La misa fue uno de esos oficios increíblemente largos que consisten en mucho ponerse de pie y volver a sentarse y luego arrodillarse, tal vez para que nadie se quede dormido. Me sentía diezmado, atontado, todavía en una especie de trauma. El padre Ianucci llamó a mi padre «Francis» y varias veces dijo su nombre completo, «Francis Xavier», como si eso indicara que mi padre había sido un católico devoto en vez de un tío sin fe cuya única conexión con el Señor era decir Su nombre en vano.

– La partida de Francis nos entristece, lloramos su fallecimiento, pero creemos que está con Dios, que está en un lugar mejor, que comparte la resurrección de Jesús y vive una nueva vida -dijo-. La muerte de Francis no es el fin. Aun podemos unirnos a él. ¿Por qué ha tenido Francis que sufrir tanto en los últimos meses? -preguntó, y respondió algo acerca del sufrimiento de Jesús y dijo que «Jesús no había sido conquistado ni derrotado por su sufrimiento». No entendí muy bien lo que trataba de decir, pero la verdad es que ya no estaba escuchando. Me había ausentado como en un viaje alucinógeno.

Cuando todo hubo terminado, Seth me abrazó, y luego Antwoine me dio un apretón aplastante y un abrazo, y me sorprendió ver una lágrima solitaria deslizándose por la cara del gigante. Yo no había llorado durante el oficio; no había llorado en todo el día. Tal vez ya lo había superado.
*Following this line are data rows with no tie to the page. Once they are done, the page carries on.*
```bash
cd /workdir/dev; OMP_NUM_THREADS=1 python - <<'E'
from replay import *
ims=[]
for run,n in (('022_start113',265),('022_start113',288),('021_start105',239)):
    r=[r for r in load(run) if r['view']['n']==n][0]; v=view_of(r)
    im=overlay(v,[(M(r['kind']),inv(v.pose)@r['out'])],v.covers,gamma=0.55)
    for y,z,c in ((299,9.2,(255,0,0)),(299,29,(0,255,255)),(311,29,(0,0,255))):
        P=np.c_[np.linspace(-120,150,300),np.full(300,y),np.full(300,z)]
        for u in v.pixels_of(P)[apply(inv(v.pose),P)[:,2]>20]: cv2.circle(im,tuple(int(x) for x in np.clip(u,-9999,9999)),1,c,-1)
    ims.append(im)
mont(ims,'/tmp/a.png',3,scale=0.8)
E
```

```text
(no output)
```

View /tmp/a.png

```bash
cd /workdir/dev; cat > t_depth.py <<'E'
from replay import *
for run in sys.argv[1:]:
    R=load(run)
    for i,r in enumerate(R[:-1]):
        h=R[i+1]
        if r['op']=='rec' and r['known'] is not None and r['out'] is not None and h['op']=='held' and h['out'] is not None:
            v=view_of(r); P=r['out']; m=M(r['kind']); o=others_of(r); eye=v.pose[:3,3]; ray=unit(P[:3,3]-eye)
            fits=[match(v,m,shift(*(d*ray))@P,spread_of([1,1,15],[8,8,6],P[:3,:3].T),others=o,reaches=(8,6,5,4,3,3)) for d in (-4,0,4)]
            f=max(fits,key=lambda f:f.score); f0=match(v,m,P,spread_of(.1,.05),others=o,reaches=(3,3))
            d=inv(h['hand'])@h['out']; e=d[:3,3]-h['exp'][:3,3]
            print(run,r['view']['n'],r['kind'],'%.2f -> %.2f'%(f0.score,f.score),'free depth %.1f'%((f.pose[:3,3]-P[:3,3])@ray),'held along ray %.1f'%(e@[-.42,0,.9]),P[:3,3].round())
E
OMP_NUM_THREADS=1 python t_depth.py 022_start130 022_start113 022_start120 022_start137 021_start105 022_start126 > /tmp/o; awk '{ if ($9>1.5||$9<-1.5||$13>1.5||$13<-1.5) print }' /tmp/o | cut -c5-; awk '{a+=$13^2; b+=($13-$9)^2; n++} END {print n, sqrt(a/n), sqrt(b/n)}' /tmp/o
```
La tía Irene se me acercó tambaleándose y sostuvo mi mano entre las suyas, suaves y manchadas por la edad. Una mano temblorosa le había aplicado su pintalabios rojo y brillante; su perfume era tan fuerte que tuve que aguantar la respiración.

– Tu padre era un buen hombre -dijo. Pareció que hubiera leído algo en mi cara, un cierto escepticismo que no había sido mi intención demostrar-. Sí, lo sé, no era un hombre que se sintiera cómodo con sus sentimientos. Pero sé que te quería.

Pensé: vale, si insistes. Sonreí, le di las gracias. El amigo de Kiwanis de papá, un tío corpulento que rondaba su edad pero parecía veinte años más joven, me cogió la mano y dijo: «Mi más sentido pésame.» Incluso Jonesie, el tío de carga de Wyatt Telecom, se presentó con su esposa, Esther. Ambos me dieron sus sentidas condolencias.

Estaba saliendo de la iglesia, a punto de subirme a la limusina para seguir al coche fúnebre hacia al cementerio, cuando vi a un hombre sentado en la última fila de la iglesia. Había entrado poco tiempo después de que empezara la misa, pero allí, en la luz tenue del interior de la iglesia, me había sido imposible distinguir sus facciones.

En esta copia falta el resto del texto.